§ 15A‑266.4.  DNA sample required for DNA analysis upon conviction or finding of not guilty by reason of insanity.

(a) Unless a DNA sample has previously been obtained by lawful process and a record stored in the State DNA Database, and that record and sample have not been expunged pursuant to any provision of law:

(1) A person who is convicted of any of the crimes listed in subsection (b) of this section or who is found not guilty of any of these crimes by reason of insanity and committed to a mental health facility in accordance with G.S. 15A‑1321, shall provide a DNA sample upon intake to jail, prison, or the mental health facility. In addition, every person convicted of any of these crimes, but who is not sentenced to a term of confinement, shall provide a DNA sample as a condition of the sentence.
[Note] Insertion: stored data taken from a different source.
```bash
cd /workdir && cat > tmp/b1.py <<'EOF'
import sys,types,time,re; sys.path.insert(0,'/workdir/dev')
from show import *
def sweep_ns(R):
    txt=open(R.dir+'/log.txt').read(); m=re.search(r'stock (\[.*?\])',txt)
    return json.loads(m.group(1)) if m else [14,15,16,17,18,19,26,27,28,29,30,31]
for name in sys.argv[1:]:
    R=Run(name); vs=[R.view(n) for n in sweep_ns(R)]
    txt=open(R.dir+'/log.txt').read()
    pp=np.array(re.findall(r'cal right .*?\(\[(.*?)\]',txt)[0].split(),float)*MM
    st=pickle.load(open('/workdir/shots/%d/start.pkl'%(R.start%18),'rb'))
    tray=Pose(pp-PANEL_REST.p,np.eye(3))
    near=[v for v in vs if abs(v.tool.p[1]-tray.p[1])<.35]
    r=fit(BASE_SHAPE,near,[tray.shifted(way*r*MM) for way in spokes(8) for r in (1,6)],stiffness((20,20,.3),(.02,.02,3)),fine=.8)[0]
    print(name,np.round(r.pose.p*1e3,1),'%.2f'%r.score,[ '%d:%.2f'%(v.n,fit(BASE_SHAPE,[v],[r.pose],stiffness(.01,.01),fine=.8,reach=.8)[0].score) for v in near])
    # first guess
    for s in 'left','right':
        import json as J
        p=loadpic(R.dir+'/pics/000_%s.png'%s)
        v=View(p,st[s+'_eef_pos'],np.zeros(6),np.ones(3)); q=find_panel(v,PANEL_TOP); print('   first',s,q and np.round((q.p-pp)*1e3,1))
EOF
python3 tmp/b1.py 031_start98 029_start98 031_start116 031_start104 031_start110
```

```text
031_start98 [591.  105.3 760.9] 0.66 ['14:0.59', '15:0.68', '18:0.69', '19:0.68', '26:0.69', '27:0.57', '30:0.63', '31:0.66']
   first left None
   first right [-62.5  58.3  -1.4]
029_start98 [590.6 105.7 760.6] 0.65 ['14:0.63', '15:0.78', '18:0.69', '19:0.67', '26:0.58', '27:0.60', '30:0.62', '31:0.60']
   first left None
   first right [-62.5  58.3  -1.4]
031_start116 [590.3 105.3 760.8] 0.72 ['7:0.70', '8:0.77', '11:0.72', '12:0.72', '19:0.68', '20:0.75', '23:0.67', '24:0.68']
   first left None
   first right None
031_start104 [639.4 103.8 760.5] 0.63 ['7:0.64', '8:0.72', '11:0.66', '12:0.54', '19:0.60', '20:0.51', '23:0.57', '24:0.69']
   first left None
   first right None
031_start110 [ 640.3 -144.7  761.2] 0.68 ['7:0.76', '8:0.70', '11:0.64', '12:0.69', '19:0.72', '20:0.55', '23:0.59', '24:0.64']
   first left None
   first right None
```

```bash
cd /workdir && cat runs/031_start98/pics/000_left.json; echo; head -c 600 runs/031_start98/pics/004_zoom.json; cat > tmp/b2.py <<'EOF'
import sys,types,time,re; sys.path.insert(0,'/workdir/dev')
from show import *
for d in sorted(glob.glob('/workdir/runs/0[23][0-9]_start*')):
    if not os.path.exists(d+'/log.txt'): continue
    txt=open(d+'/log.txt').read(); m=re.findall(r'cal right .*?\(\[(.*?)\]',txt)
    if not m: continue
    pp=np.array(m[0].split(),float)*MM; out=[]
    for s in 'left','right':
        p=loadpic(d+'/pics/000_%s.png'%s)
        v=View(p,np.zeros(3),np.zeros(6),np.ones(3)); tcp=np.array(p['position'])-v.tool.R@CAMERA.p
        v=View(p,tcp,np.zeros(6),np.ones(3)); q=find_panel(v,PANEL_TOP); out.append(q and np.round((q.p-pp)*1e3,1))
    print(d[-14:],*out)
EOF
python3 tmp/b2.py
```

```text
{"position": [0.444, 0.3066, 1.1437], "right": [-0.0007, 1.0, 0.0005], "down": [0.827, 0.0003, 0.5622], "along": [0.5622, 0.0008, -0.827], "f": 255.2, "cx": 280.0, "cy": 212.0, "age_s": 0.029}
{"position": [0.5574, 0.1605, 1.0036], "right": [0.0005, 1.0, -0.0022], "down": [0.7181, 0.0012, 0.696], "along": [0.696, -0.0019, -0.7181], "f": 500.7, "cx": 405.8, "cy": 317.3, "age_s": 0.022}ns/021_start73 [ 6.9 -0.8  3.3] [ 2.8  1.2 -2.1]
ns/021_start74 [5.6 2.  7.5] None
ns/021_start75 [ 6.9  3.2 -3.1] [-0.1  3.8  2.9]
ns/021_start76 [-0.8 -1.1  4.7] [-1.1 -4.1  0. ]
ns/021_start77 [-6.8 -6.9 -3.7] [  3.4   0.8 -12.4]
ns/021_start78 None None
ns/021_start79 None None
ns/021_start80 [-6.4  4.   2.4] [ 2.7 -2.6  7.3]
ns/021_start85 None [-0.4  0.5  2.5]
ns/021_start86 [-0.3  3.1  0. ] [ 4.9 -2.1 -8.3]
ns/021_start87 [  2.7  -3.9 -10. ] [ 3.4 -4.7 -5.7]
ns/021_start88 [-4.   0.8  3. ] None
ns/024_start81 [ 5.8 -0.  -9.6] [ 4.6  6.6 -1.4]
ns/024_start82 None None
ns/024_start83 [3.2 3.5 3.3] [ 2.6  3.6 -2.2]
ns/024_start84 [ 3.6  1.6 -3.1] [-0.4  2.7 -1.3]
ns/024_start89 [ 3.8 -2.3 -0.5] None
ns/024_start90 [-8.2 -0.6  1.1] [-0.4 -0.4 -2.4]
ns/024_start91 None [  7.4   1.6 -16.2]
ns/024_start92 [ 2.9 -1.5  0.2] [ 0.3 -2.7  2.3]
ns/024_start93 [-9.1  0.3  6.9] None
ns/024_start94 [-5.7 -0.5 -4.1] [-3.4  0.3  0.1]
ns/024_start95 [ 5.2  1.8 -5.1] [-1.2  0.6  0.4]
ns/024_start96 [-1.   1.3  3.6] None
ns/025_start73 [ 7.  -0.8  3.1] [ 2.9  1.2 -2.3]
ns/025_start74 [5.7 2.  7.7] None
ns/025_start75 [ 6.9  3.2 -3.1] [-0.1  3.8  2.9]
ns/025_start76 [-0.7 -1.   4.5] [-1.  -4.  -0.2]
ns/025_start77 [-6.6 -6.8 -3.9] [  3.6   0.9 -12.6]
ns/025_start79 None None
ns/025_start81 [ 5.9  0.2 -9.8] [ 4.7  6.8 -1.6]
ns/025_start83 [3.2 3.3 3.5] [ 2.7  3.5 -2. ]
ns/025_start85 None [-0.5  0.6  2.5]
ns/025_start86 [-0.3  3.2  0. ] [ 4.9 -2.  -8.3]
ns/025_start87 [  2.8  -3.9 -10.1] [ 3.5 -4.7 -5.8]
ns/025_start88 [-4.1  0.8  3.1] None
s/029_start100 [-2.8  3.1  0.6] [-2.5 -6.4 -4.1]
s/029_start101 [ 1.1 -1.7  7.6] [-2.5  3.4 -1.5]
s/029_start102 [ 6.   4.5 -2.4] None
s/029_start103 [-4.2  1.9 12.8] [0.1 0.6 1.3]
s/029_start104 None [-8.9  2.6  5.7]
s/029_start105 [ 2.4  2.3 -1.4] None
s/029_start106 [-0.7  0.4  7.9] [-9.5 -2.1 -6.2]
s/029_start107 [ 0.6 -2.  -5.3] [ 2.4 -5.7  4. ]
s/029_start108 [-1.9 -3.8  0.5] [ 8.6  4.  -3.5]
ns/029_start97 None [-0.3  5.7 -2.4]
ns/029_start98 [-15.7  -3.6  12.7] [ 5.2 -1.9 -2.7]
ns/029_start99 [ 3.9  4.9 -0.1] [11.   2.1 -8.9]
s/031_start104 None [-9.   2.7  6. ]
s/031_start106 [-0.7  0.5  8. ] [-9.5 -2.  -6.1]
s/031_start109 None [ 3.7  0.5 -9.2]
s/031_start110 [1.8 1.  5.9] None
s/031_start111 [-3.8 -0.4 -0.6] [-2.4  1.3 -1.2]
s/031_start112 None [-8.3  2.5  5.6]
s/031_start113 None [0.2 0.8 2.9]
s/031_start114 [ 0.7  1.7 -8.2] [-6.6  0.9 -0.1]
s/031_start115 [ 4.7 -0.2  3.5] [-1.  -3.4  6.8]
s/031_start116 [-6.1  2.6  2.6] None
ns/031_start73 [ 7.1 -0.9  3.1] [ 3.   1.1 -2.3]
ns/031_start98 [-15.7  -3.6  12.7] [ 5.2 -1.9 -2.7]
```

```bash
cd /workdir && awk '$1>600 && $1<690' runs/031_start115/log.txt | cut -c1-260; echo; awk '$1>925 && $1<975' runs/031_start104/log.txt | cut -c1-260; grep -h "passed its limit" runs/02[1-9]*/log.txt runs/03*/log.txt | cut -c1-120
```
(2) A person who has been convicted and incarcerated as a result of a conviction of one or more of the crimes listed in subsection (b) of this section, or who was found not guilty of any of these crimes by reason of insanity and committed to a mental health facility in accordance with G.S. 15A‑1321, shall provide a DNA sample before parole or release from the penal system or before release from the mental health facility.

(b) Crimes covered by this Article include all of the following:

(1) All felonies.

(2) G.S. 14‑32.1 – Assaults on individuals with a disability.

(2a) G.S. 14‑33(c)(2) – Assault on a female by a male person at least 18 years of age.

(2b) G.S. 14‑33(c)(3) – Assault on a child under the age of 12 years.

(3) Former G.S. 14‑277.3 – Stalking.

(4) Repealed by Session Laws 2010‑94, s. 5, effective February 1, 2011.

(5) All offenses described in G.S. 15A‑266.3A.

(6) All offenses described in G.S. 50B‑4.1. (1993, c. 401, s. 1; 2001‑487, s. 46; 2003‑376, s. 2; 2005‑130, s. 2; 2009‑58, s. 2; 2010‑94, s. 5; 2018‑47, s. 4(o); 2022‑50, s. 1(a).)